Ben Howland, who has turned around programs at Northern Arizona and Pittsburgh, now seems on the verge of revitalizing the most storied basketball program in the nation.
After dreaming of coaching at UCLA when he was a boy, Howland took over the program in 2003-04, when the Bruins were coming off their first losing season in 55 years (10-19).
UCLA continued its losing ways last season, going 11-17, but they are off to a 9-3 start this season with a starting lineup that includes three freshmen and senior forward Dijon Thompson.
Even better, Howland already has commitments for next season from five high schoolers ranked among the top 150 recruits in the country and likely will get point guard Cedric Bozeman back after he spent this season rehabbing from knee surgery.
In the mid-to-late 1990s, Howland guided a dormant Northern Arizona program to three straight 20-win seasons, two Big Sky Conference titles and one NCAA appearance. He then moved to Pittsburgh and took the Panthers to four straight NCAA tournaments and was voted national coach of the year in 2002 after guiding the team to a school-record 29 wins.
This season, UCLA lost its first Pac-10 Conference game at Oregon but has rebounded with three straight wins, including a sweep against the Washington schools at home this past weekend.
The Bruins came from 17 down last Thursday to beat Washington State, 80-77, in double overtime, then came back from a 21-point deficit Saturday to defeat then-No. 14 Washington, 95-86.
UCLA will have a litmus test this weekend with road games against much-improved Arizona State and national power Arizona.
Thompson leads the Bruins at 17.5 points and nine rebounds per game. Freshmen Jordan Farmar, Arron Afflalo and Josh Shipp combine for 34 points per game.
"Dijon Thompson is clearly our best player, and playing like it," Howland said. "He's second in the conference in rebounding and third in scoring. He's just playing like you want a senior to play, really stepping up."
Against the Huskies on Saturday, the freshmen kept UCLA from being blown out in the first half by combining for 23 points.
Thompson and sharp shooter Brian Morrison took over in the second half to give the Bruins their first win over a ranked school since they beat California in 2003 in coach Steve Lavin's last season.
Thompson matched his career high with 29 points and Morrison added 19 on four 3-pointers.
"Dijon Thompson played like a senior and like a future pro," Washington coach Lorenzo Romar said after the game. "He took the ball and made some big shots and helped them win."
Morrison, a second-year Bruin who transferred from North Carolina, has scored 60 points in 97 minutes in his first four conference battles and has hit 14-of-26 shots from the arc.
Farmar was the key on Thursday with 19 points on 8-of-14 shooting, six assists and four rebounds with no turnovers in 46 minutes.
"I think the most pleasing thing is that in the last three games, all wins, he's had just three turnovers," Howland said. "We're asking him to play a lot of minutes, I think he's second in the conference in minutes which is tough for a kid who just turned 18 on November 30."
The 6-2 Farmar is averaging 13.2 points and 5.3 assists this season and is shooting 42 percent from the floor and 86 percent from the line. He's also made 14-of-37 shots from the arc.
"He's really good down the stretch of games," Howland said. "And he's doing a good job of pushing the ball, so I'm very pleased with how he's progressed."
Afflalo, a 6-5 guard, can get points from the outside or by taking it to the basket. He scored 21 in a win against Long Beach State and 16 in a loss to Michigan State. Shipp, the younger brother of former California standout and 2003 Pac-10 scoring champion, Joe Shipp, joined the starting lineup a month ago.

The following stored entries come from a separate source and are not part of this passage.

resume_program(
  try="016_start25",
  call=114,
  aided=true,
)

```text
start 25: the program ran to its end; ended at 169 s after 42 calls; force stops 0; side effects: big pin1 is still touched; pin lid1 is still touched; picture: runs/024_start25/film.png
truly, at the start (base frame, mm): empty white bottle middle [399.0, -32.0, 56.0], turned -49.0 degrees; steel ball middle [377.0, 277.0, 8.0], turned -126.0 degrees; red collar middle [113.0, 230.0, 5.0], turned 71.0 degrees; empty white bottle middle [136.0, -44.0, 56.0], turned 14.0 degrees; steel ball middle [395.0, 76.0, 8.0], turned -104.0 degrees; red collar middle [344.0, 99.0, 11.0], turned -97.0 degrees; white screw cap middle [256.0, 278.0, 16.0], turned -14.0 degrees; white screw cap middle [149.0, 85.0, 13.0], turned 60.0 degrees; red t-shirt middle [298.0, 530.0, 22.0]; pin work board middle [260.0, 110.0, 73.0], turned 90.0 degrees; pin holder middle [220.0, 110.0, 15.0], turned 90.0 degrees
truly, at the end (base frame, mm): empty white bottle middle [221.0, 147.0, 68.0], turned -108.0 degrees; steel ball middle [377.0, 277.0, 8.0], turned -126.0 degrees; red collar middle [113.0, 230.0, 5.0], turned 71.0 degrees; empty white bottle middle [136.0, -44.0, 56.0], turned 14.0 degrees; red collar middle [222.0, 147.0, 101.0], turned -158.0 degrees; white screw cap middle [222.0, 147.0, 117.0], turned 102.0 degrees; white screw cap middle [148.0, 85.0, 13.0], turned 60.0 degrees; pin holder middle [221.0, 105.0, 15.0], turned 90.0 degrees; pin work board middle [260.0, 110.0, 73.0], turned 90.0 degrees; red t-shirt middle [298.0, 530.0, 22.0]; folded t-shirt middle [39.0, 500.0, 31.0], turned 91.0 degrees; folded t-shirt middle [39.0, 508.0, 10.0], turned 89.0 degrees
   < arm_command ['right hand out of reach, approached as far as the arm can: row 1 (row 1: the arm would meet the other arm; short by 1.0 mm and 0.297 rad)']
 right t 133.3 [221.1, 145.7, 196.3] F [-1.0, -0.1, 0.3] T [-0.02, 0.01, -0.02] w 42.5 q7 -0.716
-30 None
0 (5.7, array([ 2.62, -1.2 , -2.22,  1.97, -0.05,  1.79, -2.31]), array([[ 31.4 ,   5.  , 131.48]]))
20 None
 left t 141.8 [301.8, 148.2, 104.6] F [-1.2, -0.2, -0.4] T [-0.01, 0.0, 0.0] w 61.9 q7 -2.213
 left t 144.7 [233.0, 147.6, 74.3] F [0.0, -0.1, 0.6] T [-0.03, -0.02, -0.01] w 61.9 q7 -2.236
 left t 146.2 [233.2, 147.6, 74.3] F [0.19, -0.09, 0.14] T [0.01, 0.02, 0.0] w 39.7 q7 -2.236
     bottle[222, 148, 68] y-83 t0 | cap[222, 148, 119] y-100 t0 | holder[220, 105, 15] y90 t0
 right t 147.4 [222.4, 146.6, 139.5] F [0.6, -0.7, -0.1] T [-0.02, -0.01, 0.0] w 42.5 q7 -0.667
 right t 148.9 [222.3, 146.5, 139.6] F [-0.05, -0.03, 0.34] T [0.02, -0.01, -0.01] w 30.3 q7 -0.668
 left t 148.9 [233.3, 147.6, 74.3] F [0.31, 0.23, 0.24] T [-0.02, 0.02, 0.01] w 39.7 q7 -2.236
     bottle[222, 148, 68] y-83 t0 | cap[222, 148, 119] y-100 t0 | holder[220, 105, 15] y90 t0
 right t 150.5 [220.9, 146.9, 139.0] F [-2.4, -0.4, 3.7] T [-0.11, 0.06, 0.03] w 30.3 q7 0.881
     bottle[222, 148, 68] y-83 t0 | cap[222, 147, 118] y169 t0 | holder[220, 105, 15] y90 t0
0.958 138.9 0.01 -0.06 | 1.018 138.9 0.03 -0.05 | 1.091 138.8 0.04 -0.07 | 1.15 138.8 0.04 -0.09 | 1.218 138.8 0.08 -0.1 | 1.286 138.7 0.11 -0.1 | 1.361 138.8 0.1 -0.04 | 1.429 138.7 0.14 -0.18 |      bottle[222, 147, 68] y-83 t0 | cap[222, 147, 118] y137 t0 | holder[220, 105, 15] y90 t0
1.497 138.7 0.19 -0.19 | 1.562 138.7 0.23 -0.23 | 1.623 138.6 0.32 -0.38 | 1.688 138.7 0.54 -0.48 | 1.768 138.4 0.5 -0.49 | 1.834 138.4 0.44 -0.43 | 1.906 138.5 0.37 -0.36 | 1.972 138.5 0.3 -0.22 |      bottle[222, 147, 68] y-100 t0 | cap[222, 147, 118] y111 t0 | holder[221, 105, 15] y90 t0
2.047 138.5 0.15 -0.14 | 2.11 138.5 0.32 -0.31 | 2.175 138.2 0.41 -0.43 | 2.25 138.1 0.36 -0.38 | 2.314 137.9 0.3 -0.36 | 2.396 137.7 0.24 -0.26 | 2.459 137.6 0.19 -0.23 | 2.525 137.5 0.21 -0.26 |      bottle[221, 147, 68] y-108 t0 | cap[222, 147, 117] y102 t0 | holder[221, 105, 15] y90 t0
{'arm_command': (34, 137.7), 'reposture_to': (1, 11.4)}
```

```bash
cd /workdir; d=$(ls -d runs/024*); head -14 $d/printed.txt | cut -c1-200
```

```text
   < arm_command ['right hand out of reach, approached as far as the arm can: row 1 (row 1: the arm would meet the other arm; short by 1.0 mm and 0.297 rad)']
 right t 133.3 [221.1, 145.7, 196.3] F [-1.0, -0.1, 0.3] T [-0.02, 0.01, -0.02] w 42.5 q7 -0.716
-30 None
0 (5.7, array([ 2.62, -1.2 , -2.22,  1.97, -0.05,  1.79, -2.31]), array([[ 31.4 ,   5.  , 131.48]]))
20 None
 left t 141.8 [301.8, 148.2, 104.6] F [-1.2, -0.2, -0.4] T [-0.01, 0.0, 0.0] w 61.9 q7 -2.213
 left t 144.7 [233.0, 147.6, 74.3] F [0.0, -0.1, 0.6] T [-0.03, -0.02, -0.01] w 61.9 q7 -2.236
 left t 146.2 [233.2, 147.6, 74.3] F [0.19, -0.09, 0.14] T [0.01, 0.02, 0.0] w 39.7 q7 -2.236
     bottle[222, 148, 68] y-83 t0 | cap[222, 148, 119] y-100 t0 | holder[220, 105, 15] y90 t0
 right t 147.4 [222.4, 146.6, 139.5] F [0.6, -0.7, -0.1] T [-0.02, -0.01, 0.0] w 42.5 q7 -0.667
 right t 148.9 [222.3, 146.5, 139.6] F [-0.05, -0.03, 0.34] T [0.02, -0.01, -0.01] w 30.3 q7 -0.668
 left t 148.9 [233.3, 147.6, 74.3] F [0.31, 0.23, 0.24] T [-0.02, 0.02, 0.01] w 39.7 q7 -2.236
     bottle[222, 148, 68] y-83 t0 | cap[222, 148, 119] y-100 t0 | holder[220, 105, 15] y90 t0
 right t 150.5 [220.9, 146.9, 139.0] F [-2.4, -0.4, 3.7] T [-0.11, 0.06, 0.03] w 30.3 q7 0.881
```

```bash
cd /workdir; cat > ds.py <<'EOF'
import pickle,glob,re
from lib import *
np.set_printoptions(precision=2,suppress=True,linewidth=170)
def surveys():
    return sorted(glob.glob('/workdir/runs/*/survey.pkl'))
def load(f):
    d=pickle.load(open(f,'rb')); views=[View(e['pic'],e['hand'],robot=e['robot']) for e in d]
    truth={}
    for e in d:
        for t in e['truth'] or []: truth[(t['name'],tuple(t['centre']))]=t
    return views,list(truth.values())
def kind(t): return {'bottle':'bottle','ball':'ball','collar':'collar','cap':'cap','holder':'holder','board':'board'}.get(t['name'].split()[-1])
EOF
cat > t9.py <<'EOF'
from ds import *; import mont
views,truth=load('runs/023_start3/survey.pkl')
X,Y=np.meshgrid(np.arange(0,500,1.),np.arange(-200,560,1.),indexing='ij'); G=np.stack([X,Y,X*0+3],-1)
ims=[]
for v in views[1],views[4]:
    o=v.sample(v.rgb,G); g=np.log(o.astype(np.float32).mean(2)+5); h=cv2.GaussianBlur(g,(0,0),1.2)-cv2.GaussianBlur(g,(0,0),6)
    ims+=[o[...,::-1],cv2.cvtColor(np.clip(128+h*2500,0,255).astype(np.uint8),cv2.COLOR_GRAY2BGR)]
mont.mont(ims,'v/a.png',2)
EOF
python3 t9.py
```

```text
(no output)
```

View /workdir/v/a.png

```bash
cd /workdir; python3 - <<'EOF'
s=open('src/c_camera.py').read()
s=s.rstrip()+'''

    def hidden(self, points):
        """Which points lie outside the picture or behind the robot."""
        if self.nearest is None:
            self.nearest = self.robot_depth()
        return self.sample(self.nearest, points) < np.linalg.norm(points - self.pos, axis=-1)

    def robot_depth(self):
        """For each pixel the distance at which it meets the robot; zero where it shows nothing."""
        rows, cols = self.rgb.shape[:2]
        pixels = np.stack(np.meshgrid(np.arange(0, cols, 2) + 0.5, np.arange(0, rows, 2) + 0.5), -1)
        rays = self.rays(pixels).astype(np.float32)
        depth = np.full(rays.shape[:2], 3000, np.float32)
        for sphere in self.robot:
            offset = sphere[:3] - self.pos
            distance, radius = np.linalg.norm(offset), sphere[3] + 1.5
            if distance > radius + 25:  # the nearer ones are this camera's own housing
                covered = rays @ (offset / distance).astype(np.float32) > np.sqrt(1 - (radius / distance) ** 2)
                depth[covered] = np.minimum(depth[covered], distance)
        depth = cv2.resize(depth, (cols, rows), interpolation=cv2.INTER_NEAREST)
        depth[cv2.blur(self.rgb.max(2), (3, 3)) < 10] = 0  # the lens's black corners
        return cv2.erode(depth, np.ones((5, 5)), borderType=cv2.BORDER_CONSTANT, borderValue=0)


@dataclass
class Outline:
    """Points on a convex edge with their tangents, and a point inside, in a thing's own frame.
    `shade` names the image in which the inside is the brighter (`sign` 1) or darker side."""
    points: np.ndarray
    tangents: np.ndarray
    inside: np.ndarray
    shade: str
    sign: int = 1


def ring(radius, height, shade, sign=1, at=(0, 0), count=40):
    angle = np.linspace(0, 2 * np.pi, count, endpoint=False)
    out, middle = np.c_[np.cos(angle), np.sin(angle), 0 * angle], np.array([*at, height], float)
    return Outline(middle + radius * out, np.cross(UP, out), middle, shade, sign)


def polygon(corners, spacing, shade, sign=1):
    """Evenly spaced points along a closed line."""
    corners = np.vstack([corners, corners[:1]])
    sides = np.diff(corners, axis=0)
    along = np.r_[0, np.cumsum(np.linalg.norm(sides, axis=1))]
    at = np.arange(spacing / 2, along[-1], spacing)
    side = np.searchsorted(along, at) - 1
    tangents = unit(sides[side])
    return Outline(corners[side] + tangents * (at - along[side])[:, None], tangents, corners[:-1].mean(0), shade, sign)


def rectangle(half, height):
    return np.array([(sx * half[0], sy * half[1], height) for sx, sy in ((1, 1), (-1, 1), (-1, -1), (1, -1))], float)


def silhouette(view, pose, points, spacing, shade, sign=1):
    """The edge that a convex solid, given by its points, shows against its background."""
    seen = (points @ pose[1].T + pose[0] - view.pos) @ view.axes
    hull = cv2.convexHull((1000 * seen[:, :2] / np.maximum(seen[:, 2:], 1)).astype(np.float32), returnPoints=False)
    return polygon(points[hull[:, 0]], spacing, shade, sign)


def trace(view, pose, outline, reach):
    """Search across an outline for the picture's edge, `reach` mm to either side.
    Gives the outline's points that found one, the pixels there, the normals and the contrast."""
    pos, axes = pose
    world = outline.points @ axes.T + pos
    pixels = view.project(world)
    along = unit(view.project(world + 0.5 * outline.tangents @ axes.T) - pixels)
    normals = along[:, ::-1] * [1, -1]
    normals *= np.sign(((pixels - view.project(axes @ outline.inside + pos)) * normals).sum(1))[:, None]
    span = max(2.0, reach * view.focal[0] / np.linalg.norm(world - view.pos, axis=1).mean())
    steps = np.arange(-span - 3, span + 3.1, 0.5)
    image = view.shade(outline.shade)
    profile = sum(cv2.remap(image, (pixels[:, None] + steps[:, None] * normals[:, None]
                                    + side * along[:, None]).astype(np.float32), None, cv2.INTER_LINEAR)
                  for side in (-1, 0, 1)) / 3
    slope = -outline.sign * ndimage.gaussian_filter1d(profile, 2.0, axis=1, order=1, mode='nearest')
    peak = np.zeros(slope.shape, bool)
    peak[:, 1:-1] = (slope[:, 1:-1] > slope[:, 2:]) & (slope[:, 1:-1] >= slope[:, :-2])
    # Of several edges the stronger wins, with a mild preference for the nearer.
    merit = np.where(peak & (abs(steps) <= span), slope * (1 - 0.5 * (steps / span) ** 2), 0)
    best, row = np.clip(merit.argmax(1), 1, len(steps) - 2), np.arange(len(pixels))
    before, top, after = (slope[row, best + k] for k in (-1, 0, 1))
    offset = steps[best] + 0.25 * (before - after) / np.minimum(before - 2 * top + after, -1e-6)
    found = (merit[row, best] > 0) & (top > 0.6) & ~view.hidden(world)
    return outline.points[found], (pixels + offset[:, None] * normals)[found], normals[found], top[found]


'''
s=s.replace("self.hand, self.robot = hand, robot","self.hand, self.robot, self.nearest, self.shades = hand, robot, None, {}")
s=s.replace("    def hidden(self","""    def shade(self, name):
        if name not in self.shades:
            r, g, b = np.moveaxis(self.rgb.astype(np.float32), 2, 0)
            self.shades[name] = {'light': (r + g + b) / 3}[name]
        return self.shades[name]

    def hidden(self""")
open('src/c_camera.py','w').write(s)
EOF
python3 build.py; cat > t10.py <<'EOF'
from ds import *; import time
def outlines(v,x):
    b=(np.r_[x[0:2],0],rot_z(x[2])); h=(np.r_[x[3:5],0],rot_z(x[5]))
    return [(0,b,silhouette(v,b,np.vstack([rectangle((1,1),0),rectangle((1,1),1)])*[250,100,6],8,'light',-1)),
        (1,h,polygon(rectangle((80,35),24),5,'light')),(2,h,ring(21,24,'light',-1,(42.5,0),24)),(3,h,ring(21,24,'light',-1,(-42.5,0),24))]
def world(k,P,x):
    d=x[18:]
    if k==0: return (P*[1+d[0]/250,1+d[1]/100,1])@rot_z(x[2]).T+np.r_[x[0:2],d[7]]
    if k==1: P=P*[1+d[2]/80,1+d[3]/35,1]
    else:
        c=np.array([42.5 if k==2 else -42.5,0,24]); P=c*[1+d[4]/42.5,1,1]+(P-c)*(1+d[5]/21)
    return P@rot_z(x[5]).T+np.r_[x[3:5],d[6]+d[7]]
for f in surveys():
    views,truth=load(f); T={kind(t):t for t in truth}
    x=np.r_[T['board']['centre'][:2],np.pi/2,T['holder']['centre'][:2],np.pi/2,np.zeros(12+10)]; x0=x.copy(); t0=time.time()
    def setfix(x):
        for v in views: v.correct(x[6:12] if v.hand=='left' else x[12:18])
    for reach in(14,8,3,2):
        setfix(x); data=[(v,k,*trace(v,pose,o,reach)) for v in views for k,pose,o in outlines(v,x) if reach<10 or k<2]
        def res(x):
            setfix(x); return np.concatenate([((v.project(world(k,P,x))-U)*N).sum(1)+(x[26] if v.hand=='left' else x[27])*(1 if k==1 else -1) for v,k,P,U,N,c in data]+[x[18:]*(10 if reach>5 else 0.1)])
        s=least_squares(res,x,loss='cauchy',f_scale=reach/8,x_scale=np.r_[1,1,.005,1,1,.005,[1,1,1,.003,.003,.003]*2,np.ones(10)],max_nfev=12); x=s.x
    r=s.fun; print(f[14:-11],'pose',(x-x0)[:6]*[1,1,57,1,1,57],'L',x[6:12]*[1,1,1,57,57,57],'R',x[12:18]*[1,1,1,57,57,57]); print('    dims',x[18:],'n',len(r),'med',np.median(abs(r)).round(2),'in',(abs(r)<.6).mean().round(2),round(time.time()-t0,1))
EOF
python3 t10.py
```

The 6-5 forward is a strong interior player who can shoot from the arc. He scored 18 against the Spartans.
"They (the three freshmen) have shown a lot of poise," Howland said. "We got down big in both games to Washington State and Washington and we battled back and gave it our best. The thing you like about the freshmen is they're used to winning, and they keep battling back."
Howland is not kidding about his freshmen - all from California - being used to winning. Farmar led his school to the city championship and Afflalo and Shipp took their prep teams to state titles last season.
The backcourt of Farmar and Afflalo are in good company. This is the third time since 1980 that the Bruins started a pair of freshmen in the backcourt. In 1979-80, Rod Foster and Michael Holton helped UCLA to the national championship game. Baron Davis and Earl Watson took the 1997-98 squad to the Sweet 16.
The Bruins are a few years away from being a dominant power again, but if it happened this year, it wouldn't be the first time a young UCLA team went deep into the tournament.
This weekend will give Howland a better indication of where this team is headed and where the Bruins stand in the rebuilding process.